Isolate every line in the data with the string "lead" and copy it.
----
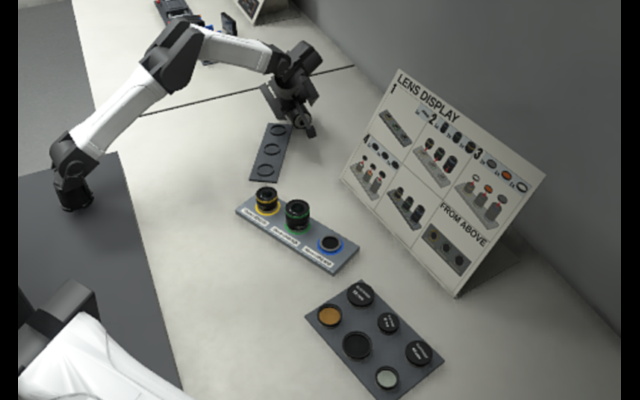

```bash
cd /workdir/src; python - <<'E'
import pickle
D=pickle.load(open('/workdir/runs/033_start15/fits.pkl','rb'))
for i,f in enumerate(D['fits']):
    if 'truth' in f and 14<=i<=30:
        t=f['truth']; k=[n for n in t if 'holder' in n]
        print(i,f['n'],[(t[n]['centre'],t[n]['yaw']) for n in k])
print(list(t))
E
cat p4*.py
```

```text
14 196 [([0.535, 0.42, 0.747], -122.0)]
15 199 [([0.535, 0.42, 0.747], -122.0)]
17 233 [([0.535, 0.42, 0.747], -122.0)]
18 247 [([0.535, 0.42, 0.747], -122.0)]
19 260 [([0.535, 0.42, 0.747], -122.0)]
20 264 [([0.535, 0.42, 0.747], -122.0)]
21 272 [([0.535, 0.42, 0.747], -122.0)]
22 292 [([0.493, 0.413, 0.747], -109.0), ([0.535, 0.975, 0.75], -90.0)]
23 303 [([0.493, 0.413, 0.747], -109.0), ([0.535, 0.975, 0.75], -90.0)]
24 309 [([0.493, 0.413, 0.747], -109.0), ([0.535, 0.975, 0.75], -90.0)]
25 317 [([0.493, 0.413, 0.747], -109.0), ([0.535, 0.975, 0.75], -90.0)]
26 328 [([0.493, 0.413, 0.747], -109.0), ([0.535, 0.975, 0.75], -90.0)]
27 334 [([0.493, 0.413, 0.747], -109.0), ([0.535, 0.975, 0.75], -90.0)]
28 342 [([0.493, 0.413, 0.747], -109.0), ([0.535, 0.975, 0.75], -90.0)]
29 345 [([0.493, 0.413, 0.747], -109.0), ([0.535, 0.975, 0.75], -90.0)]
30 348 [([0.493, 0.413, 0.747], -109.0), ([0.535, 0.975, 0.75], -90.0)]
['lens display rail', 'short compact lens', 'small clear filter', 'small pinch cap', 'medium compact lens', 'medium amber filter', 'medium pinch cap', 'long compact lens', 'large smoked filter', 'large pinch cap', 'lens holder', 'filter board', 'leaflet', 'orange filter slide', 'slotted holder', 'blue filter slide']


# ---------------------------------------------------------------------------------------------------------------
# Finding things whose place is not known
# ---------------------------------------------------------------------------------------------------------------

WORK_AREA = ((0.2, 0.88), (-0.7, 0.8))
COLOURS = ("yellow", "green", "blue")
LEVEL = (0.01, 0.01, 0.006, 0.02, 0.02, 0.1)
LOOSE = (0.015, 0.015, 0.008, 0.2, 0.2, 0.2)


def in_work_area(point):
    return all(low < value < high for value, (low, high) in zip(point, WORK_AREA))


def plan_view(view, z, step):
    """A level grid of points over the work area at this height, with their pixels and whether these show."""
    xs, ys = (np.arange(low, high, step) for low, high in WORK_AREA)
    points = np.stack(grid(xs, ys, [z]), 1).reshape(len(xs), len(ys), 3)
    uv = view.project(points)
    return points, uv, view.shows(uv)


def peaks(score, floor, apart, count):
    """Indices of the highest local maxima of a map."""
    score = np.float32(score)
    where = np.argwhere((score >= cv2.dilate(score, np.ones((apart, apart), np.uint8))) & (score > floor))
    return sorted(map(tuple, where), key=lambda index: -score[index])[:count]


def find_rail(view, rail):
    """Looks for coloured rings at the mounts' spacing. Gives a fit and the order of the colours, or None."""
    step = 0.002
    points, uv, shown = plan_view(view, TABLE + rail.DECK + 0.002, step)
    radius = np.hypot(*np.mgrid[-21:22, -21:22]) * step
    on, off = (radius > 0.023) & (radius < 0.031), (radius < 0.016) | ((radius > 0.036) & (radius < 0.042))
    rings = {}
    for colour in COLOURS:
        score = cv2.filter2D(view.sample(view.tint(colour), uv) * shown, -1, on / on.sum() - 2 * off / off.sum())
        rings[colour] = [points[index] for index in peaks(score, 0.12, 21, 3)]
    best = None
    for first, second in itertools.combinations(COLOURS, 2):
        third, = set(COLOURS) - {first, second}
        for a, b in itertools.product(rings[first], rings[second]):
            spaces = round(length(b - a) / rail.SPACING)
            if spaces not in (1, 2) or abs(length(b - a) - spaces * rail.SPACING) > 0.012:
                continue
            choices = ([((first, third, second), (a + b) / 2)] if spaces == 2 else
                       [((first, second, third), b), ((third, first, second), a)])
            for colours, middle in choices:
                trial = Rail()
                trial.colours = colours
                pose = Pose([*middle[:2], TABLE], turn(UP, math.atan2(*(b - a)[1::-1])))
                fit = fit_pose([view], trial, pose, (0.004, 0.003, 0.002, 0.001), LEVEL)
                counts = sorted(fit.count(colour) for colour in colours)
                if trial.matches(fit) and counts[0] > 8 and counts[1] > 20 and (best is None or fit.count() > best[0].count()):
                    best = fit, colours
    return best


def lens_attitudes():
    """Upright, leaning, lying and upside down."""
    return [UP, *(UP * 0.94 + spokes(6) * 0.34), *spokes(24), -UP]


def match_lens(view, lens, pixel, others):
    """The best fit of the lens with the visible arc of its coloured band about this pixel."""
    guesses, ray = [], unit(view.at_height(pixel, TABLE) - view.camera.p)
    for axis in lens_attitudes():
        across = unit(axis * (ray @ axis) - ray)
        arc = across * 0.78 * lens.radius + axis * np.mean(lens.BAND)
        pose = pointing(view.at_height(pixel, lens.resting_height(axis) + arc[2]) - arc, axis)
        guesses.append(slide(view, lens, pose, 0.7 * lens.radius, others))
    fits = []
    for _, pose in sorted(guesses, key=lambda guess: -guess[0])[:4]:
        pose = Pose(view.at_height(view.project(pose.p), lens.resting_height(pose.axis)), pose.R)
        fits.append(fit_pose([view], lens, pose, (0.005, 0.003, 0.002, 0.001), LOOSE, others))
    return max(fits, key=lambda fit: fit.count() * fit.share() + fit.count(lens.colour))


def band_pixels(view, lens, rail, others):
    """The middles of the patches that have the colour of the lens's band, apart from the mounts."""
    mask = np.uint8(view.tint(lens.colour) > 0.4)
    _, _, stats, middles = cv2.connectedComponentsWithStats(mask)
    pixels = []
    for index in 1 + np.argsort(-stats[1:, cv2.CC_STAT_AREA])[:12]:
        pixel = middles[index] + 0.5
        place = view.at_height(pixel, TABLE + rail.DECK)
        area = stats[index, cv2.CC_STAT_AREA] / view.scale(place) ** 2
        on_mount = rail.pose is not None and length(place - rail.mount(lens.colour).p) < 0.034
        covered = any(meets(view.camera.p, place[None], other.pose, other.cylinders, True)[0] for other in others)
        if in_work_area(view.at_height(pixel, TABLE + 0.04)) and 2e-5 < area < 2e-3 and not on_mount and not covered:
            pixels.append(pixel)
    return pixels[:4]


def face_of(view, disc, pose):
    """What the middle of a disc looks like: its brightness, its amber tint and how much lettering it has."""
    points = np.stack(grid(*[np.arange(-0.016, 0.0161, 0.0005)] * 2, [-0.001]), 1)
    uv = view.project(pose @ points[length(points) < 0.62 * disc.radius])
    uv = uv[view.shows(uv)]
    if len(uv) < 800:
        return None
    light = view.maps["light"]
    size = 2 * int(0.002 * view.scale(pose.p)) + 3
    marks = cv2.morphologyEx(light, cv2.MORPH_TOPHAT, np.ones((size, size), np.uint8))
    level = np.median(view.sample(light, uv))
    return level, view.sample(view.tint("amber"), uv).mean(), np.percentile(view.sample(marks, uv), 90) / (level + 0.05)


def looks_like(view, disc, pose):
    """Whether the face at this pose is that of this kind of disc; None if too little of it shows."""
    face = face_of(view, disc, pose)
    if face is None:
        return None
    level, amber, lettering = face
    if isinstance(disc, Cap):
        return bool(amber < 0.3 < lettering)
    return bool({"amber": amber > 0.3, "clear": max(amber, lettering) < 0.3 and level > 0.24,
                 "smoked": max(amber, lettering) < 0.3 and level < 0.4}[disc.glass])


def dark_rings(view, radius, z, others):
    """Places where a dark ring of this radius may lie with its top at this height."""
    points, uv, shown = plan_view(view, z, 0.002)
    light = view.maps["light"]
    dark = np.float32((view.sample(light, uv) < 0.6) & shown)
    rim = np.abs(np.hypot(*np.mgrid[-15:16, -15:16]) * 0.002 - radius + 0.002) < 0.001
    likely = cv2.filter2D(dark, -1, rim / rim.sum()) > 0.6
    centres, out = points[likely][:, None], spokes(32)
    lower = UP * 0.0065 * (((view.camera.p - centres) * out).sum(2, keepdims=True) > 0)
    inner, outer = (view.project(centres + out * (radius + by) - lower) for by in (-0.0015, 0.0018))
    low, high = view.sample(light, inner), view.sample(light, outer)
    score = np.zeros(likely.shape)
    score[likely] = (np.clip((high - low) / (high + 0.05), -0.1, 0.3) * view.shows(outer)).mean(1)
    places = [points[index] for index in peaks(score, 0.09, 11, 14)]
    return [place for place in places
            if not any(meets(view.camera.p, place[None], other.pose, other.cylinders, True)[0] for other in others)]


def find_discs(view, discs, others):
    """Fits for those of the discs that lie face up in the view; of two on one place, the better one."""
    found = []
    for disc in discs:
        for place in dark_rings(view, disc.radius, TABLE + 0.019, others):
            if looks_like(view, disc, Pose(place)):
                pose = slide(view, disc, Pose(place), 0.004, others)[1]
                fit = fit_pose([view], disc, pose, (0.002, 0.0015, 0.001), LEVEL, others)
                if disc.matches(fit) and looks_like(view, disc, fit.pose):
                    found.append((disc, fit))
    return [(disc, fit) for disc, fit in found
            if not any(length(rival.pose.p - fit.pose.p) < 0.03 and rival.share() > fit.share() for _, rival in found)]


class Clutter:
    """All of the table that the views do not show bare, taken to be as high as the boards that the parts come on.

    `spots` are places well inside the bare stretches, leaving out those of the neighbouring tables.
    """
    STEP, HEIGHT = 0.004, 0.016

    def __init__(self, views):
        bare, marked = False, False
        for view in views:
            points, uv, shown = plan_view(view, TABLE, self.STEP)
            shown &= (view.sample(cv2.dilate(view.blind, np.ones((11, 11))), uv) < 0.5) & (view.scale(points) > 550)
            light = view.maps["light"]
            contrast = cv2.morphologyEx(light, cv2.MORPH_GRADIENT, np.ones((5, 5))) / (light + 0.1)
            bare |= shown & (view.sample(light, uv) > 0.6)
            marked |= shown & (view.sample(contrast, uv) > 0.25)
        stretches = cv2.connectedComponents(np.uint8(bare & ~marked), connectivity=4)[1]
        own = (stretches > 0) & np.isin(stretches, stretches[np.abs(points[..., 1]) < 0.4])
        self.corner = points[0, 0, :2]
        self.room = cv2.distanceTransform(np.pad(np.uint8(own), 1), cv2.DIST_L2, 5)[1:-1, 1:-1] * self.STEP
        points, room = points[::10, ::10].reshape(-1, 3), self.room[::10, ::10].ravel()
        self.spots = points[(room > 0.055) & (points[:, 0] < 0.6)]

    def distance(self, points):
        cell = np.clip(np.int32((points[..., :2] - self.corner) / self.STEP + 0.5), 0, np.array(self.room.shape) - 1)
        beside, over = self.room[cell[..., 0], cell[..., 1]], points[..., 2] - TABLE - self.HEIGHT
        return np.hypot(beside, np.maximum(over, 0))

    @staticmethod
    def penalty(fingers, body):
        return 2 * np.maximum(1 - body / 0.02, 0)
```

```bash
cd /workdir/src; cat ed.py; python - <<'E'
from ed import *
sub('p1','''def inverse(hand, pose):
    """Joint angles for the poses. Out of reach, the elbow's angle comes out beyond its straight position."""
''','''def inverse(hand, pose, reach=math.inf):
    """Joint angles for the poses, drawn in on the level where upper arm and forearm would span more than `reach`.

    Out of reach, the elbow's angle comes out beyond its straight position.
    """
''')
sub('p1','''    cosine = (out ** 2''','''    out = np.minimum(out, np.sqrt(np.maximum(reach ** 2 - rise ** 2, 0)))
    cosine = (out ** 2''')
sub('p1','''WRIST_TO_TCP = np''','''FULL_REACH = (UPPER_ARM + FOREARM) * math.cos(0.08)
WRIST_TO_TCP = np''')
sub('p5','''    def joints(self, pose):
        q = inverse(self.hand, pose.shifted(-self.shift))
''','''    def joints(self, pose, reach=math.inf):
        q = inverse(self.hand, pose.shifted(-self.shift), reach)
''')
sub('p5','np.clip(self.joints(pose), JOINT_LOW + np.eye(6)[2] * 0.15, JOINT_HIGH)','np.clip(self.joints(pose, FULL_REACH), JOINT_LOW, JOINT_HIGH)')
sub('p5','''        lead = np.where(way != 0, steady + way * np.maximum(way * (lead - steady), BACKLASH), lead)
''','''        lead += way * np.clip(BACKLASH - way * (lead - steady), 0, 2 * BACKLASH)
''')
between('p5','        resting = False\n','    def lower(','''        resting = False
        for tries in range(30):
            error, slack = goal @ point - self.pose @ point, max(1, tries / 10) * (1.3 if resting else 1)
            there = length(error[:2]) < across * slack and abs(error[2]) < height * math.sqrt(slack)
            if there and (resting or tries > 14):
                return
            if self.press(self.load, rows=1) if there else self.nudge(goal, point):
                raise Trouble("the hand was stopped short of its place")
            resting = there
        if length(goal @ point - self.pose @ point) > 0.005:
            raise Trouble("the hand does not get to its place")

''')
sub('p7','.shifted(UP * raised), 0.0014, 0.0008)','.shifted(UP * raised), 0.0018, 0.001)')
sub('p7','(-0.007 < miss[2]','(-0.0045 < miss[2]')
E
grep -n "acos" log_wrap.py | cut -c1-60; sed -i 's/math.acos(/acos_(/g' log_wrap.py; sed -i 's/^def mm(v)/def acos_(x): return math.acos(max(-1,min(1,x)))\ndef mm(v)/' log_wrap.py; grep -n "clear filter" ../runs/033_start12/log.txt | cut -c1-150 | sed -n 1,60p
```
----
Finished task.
sub('p5','''        lead = np.where(way != 0, steady + way * np.maximum(way * (lead - steady), BACKLASH), lead)
''','''        lead += way * np.clip(BACKLASH - way * (lead - steady), 0, 2 * BACKLASH)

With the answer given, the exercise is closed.